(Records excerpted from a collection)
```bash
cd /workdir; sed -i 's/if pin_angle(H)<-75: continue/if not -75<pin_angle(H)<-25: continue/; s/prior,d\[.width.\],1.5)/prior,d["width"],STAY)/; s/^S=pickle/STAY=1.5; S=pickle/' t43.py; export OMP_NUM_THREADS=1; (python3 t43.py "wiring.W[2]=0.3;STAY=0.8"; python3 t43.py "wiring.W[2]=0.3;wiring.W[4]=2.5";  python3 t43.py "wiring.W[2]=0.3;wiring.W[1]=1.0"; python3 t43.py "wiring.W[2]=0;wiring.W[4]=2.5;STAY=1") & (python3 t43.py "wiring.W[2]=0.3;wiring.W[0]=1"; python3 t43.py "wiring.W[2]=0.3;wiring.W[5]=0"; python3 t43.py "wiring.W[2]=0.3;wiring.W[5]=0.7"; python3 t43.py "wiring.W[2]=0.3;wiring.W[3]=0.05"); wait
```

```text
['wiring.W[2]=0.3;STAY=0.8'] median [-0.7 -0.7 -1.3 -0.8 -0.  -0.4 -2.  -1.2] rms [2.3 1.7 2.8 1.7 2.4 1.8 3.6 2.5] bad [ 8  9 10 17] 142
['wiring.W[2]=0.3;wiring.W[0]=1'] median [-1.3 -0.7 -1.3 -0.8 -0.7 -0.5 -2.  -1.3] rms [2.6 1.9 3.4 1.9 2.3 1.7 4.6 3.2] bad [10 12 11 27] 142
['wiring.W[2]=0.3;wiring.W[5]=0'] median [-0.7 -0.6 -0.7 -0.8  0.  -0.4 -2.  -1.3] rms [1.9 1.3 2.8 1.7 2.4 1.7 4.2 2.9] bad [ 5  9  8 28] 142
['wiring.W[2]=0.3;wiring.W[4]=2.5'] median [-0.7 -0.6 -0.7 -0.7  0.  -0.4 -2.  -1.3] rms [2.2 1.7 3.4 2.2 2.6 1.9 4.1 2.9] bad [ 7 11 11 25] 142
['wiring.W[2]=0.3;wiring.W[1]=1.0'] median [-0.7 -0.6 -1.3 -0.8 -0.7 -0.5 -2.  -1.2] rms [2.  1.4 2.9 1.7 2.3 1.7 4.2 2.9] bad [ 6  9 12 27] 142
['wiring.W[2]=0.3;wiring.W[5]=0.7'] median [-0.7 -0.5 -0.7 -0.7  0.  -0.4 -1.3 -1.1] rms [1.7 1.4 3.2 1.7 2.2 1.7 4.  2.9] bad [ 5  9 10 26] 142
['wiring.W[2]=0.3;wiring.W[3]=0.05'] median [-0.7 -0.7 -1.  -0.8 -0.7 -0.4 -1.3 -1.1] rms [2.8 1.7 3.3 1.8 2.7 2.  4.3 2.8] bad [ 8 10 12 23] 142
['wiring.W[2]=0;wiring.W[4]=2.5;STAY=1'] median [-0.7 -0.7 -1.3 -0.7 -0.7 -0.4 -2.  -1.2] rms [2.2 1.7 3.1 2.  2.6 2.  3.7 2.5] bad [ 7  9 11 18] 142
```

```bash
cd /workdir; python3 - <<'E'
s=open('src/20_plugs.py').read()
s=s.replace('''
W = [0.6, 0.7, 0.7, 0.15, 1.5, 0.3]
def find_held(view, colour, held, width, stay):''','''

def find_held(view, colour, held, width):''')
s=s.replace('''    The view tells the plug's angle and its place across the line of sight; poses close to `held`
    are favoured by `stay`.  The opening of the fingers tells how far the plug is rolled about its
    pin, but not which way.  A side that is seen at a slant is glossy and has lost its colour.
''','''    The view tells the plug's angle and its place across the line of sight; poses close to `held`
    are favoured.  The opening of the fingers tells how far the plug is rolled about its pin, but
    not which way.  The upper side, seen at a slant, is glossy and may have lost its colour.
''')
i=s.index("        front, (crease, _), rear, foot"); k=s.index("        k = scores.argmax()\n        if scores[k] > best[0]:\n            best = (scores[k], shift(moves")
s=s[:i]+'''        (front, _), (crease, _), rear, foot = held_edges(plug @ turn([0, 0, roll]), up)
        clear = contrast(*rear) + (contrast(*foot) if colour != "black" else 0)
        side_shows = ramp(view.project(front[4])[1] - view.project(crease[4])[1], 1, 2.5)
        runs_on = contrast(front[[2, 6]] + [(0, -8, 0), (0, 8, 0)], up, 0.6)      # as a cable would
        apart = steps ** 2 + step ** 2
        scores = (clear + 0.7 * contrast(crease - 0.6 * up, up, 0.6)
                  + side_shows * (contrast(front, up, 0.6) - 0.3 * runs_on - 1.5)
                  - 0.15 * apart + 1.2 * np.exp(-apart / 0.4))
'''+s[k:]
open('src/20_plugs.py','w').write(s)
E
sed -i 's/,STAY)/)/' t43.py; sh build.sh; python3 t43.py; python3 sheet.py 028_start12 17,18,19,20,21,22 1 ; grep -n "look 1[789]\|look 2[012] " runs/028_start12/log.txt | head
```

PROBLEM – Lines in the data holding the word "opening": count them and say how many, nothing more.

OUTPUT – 2